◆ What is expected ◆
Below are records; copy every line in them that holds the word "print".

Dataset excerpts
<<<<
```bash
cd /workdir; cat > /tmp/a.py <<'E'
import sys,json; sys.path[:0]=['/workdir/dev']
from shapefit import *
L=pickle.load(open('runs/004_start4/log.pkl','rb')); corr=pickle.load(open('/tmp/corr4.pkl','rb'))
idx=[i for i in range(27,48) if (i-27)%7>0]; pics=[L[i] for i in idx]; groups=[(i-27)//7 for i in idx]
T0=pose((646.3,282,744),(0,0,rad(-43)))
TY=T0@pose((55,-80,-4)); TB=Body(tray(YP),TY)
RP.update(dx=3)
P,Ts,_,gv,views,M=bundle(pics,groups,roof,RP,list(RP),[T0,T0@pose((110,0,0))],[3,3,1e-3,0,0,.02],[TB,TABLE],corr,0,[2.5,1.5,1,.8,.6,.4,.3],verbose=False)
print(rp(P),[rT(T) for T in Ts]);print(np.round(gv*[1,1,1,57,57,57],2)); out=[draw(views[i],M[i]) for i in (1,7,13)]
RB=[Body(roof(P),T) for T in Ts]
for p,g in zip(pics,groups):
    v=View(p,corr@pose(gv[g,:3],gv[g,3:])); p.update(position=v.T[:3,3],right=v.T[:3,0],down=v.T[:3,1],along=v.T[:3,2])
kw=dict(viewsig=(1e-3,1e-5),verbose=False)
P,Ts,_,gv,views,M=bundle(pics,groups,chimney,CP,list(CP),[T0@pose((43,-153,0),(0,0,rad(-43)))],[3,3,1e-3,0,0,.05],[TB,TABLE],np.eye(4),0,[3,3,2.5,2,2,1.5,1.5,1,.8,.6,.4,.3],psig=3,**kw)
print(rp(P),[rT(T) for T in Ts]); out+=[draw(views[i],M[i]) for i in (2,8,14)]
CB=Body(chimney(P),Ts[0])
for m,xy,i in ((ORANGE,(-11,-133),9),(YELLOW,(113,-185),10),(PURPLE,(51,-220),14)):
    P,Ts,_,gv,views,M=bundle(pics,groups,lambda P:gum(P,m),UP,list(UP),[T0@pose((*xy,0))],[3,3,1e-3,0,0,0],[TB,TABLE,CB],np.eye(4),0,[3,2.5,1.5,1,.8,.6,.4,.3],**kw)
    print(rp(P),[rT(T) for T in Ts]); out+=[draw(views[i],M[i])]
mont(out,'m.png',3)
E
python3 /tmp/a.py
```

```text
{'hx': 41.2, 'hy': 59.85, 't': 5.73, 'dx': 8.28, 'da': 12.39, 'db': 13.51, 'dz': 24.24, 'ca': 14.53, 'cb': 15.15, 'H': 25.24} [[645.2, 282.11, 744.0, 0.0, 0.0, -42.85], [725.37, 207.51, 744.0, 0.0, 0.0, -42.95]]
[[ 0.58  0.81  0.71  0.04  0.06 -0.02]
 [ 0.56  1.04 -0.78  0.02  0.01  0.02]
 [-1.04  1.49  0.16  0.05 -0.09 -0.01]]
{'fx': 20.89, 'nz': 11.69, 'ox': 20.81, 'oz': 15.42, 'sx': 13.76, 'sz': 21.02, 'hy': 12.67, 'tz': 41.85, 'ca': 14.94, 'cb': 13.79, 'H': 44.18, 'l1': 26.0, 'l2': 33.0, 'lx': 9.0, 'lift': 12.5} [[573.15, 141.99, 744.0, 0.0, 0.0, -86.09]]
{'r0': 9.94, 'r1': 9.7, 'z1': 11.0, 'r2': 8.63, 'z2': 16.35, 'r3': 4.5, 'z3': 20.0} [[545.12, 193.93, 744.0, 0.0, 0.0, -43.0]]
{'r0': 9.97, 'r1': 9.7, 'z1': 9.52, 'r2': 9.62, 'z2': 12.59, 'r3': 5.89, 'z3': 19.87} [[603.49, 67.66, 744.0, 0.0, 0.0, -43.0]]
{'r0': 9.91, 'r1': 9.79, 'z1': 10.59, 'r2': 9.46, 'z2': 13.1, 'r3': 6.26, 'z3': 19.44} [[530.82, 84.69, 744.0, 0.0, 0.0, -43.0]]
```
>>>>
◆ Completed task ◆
print(rp(P),[rT(T) for T in Ts]);print(np.round(gv*[1,1,1,57,57,57],2)); out=[draw(views[i],M[i]) for i in (1,7,13)]
print(rp(P),[rT(T) for T in Ts]); out+=[draw(views[i],M[i]) for i in (2,8,14)]
    print(rp(P),[rT(T) for T in Ts]); out+=[draw(views[i],M[i])]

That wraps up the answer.